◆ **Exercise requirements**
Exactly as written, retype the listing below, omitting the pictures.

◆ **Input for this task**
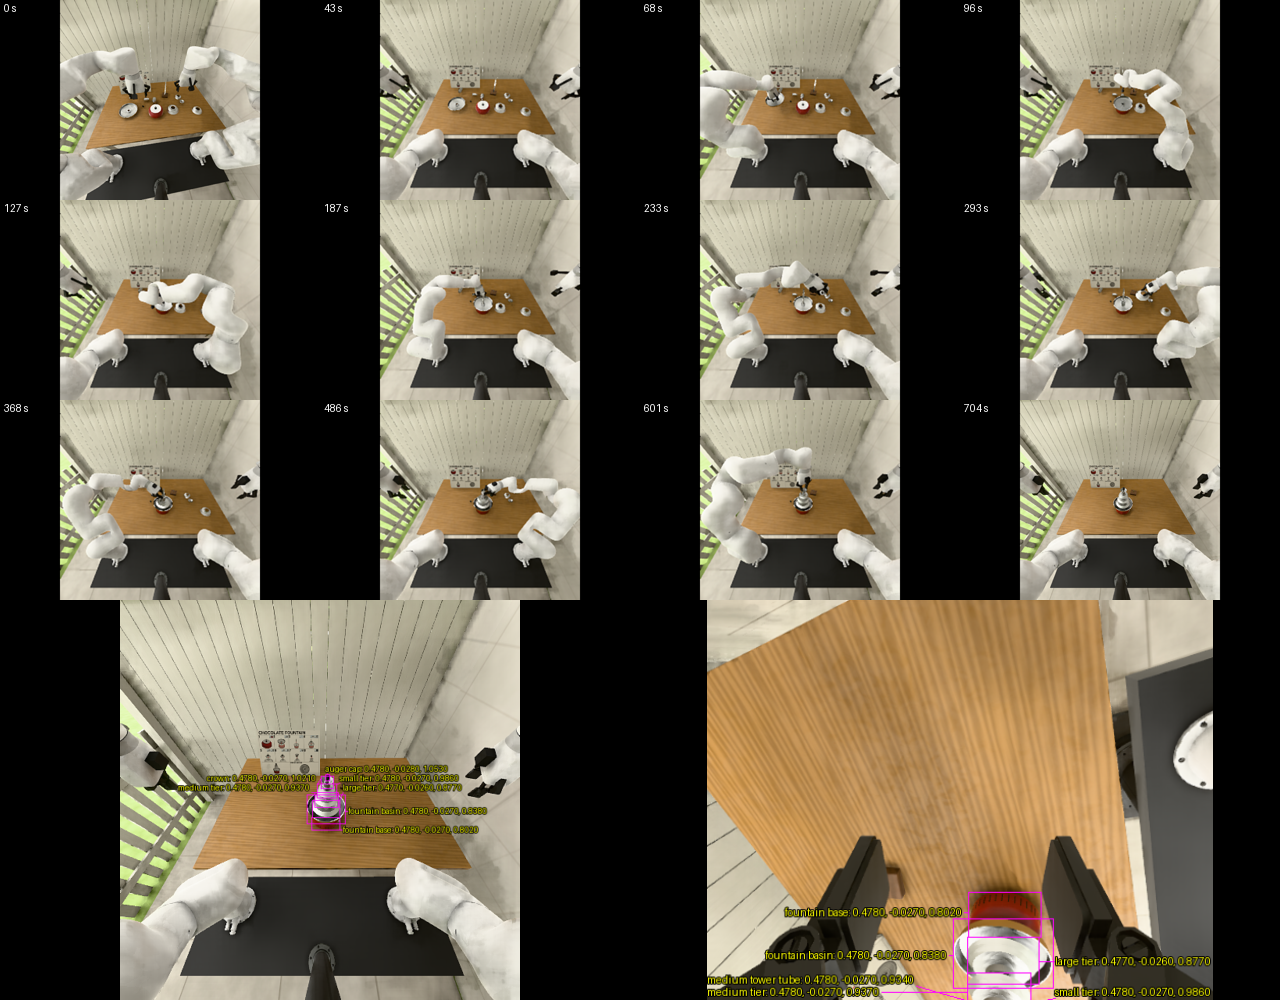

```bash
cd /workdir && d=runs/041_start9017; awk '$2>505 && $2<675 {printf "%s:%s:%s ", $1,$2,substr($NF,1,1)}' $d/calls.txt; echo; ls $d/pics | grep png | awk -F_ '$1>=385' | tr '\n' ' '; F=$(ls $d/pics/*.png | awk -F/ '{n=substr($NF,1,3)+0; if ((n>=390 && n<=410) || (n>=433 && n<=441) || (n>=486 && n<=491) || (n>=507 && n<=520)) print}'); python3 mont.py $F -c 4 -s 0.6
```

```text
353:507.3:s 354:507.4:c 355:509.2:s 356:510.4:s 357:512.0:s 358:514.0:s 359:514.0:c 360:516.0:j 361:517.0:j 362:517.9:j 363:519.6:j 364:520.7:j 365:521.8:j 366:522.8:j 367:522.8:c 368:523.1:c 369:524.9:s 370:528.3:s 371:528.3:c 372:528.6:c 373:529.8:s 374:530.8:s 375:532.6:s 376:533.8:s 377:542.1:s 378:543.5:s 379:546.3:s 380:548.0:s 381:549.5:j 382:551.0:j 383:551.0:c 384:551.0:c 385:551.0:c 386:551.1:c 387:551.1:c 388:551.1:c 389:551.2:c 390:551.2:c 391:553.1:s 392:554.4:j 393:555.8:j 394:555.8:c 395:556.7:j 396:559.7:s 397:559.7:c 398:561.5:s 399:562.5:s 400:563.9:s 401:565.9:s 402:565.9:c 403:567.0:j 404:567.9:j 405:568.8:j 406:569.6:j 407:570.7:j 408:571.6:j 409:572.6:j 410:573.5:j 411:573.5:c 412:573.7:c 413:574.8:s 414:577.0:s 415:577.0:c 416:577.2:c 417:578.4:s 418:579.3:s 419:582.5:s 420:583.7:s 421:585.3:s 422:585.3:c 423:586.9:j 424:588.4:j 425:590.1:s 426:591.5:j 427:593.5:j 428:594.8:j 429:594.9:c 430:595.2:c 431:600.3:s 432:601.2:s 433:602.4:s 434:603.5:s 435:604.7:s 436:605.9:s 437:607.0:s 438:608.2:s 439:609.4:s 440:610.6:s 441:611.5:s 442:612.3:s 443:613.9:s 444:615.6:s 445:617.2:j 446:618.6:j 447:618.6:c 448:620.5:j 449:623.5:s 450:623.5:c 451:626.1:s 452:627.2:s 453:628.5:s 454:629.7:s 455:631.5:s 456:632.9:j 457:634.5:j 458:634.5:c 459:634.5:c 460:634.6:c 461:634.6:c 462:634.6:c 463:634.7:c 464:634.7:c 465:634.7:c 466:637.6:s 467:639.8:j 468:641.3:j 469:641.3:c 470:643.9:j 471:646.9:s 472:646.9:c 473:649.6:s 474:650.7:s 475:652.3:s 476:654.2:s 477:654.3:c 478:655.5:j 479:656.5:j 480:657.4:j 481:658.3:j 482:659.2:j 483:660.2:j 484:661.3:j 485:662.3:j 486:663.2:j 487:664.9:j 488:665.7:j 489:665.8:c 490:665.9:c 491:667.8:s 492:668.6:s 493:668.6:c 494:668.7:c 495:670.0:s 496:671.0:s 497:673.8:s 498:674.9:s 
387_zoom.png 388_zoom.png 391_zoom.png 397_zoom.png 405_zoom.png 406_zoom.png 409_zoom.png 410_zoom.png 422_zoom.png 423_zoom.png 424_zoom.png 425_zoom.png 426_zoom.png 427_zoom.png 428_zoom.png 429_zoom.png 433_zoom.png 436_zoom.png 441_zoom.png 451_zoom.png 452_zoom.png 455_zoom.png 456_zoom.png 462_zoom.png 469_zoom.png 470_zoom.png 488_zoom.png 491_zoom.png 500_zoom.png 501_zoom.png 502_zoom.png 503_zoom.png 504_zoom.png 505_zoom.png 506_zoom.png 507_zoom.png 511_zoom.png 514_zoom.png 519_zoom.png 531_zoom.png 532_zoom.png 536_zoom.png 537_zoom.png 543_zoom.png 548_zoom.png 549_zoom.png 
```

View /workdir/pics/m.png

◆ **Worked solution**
```bash
cd /workdir && d=runs/041_start9017; awk '$2>505 && $2<675 {printf "%s:%s:%s ", $1,$2,substr($NF,1,1)}' $d/calls.txt; echo; ls $d/pics | grep png | awk -F_ '$1>=385' | tr '\n' ' '; F=$(ls $d/pics/*.png | awk -F/ '{n=substr($NF,1,3)+0; if ((n>=390 && n<=410) || (n>=433 && n<=441) || (n>=486 && n<=491) || (n>=507 && n<=520)) print}'); python3 mont.py $F -c 4 -s 0.6
```

```text
353:507.3:s 354:507.4:c 355:509.2:s 356:510.4:s 357:512.0:s 358:514.0:s 359:514.0:c 360:516.0:j 361:517.0:j 362:517.9:j 363:519.6:j 364:520.7:j 365:521.8:j 366:522.8:j 367:522.8:c 368:523.1:c 369:524.9:s 370:528.3:s 371:528.3:c 372:528.6:c 373:529.8:s 374:530.8:s 375:532.6:s 376:533.8:s 377:542.1:s 378:543.5:s 379:546.3:s 380:548.0:s 381:549.5:j 382:551.0:j 383:551.0:c 384:551.0:c 385:551.0:c 386:551.1:c 387:551.1:c 388:551.1:c 389:551.2:c 390:551.2:c 391:553.1:s 392:554.4:j 393:555.8:j 394:555.8:c 395:556.7:j 396:559.7:s 397:559.7:c 398:561.5:s 399:562.5:s 400:563.9:s 401:565.9:s 402:565.9:c 403:567.0:j 404:567.9:j 405:568.8:j 406:569.6:j 407:570.7:j 408:571.6:j 409:572.6:j 410:573.5:j 411:573.5:c 412:573.7:c 413:574.8:s 414:577.0:s 415:577.0:c 416:577.2:c 417:578.4:s 418:579.3:s 419:582.5:s 420:583.7:s 421:585.3:s 422:585.3:c 423:586.9:j 424:588.4:j 425:590.1:s 426:591.5:j 427:593.5:j 428:594.8:j 429:594.9:c 430:595.2:c 431:600.3:s 432:601.2:s 433:602.4:s 434:603.5:s 435:604.7:s 436:605.9:s 437:607.0:s 438:608.2:s 439:609.4:s 440:610.6:s 441:611.5:s 442:612.3:s 443:613.9:s 444:615.6:s 445:617.2:j 446:618.6:j 447:618.6:c 448:620.5:j 449:623.5:s 450:623.5:c 451:626.1:s 452:627.2:s 453:628.5:s 454:629.7:s 455:631.5:s 456:632.9:j 457:634.5:j 458:634.5:c 459:634.5:c 460:634.6:c 461:634.6:c 462:634.6:c 463:634.7:c 464:634.7:c 465:634.7:c 466:637.6:s 467:639.8:j 468:641.3:j 469:641.3:c 470:643.9:j 471:646.9:s 472:646.9:c 473:649.6:s 474:650.7:s 475:652.3:s 476:654.2:s 477:654.3:c 478:655.5:j 479:656.5:j 480:657.4:j 481:658.3:j 482:659.2:j 483:660.2:j 484:661.3:j 485:662.3:j 486:663.2:j 487:664.9:j 488:665.7:j 489:665.8:c 490:665.9:c 491:667.8:s 492:668.6:s 493:668.6:c 494:668.7:c 495:670.0:s 496:671.0:s 497:673.8:s 498:674.9:s 
387_zoom.png 388_zoom.png 391_zoom.png 397_zoom.png 405_zoom.png 406_zoom.png 409_zoom.png 410_zoom.png 422_zoom.png 423_zoom.png 424_zoom.png 425_zoom.png 426_zoom.png 427_zoom.png 428_zoom.png 429_zoom.png 433_zoom.png 436_zoom.png 441_zoom.png 451_zoom.png 452_zoom.png 455_zoom.png 456_zoom.png 462_zoom.png 469_zoom.png 470_zoom.png 488_zoom.png 491_zoom.png 500_zoom.png 501_zoom.png 502_zoom.png 503_zoom.png 504_zoom.png 505_zoom.png 506_zoom.png 507_zoom.png 511_zoom.png 514_zoom.png 519_zoom.png 531_zoom.png 532_zoom.png 536_zoom.png 537_zoom.png 543_zoom.png 548_zoom.png 549_zoom.png 
```

View /workdir/pics/m.png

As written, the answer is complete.